Clause 11. EVENTS OF DEFAULT
The Borrower will be considered defaulting, If any of the following events set forth hereinafter shall occur, and any of them will be deemed as an “event of default”:-
(1) Default by the Borrower in the payment, when due, of any principal in respect of the Loan or the Order Notes or other amount payable hereunder;
(2) Default by the Borrower in the performance of observance of any provisions contained herein or in the Order Notes (not being a default within paragraph (1) of the Clause) or in the Mortgage Note, provided that in any such case in which the default is in the opinion of the Fund liable to prompt remedy but not have been remedied within a period of 30 (thirty) days after notice to the Borrower requiring such remedy;
(3) Any presentation or warranty made by the Borrower hereunder or in the Order Notes or the Mortgage Note or in any statement or certificate furnished pursuant to this loan Agreement or these documents shall prove to have been incorrect in any material respect;
Page 12
(4) Any indebtedness for money borrowed or for a deferred purchase price of property for which the Borrower is or may become liable, as principal obligor, guarantor or otherwise, becomes due and payable or is liable of being declared due and payable prior to its stated maturity or any such indebtedness not paid on the stated maturity or at the expiration of any applicable grace period therefore;
(5) The Borrower shall (a) apply for or consent to the appointment of a receiver, trustee or liquidator of itself, or of its property; (b) be unable, or admit in writing its inability to pay its debts as they mature; (c) make a general assignment for the benefit of creditors; (d) be adjudicated as bankrupt or insolvent; or (e) have a liquidator or other guardian of the Borrower appointed; (f) file a voluntary petition in bankruptcy; or (g) the Borrower ceases individually or collectively to be partner or sole proprietor as the case may be without the consent of the Fund, such consent not to be unreasonably withheld;
(6) The Project shall be abandoned at any time or commercial operation of the Project shall not commence prior to the Operation Date stated on the introduction;
Therefore, and in any such event, the Fund may, immediately terminate its obligations of the Fund hereunder, by Mail, Cable, Telex, or Facsimile Notice to the Borrower, declaring the Loan hereunder and under the Order Notes (to be forthwith) payable by the Borrower, whereupon all other amounts matured under this agreement and other related documents shall be forthwith due and payable, without need to further demand, to the Borrower or before any competent authority, protest or other notice whatsoever, as all of claim these are hereby waived by the Borrower.

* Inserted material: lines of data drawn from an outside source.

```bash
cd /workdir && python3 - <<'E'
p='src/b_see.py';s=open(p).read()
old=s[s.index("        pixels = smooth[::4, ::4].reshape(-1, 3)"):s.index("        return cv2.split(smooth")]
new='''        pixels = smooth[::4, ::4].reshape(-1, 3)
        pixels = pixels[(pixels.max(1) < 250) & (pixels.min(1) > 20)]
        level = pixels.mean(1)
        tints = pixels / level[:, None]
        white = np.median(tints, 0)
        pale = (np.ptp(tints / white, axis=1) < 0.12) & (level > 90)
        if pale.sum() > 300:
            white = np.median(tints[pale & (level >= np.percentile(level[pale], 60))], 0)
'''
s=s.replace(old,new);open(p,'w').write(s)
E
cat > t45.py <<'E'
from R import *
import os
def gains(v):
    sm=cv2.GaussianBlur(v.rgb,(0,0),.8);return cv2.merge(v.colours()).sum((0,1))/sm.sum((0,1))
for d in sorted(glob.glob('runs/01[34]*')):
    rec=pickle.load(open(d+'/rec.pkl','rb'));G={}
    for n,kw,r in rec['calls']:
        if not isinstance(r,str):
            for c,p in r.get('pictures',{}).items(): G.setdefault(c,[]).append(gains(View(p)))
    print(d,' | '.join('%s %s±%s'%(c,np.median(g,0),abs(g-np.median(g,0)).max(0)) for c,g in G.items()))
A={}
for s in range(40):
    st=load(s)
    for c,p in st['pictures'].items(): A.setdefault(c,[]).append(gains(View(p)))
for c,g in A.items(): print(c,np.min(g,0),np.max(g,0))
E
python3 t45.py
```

Clause 12. JURISDICTION AND APPLICABLE LAW
This agreement, the Order Notes and the Mortgage Deed are subject to, governed by and shall be construed in accordance with both the substantive and procedural laws and regulations of the Kingdom of Saudi Arabia. The Saudi courts of justice shall be the only competent courts to deal with any question arising from this Agreement, the Order Notes or the Mortgage Deed; except on occurrence of any of the events of default provided in Clause 11 herein where the Fund shall collect the amount of the loan pursuant to the “Public Funds Collection Act” and the preceding and subsequent amendments thereto or any other Regulations as may be decided by the Fund”.
Clause 13. MISCELLANEOUS
(1) No failure on the part of the Fund to exercise, and no delay in exercising or partial exercise of, any right hereunder or under the Order Notes or the Mortgage Note shall operate as a waiver thereof. The remedies provided herein and therein are cumulative and not exclusive of any remedies provided by law or regulation.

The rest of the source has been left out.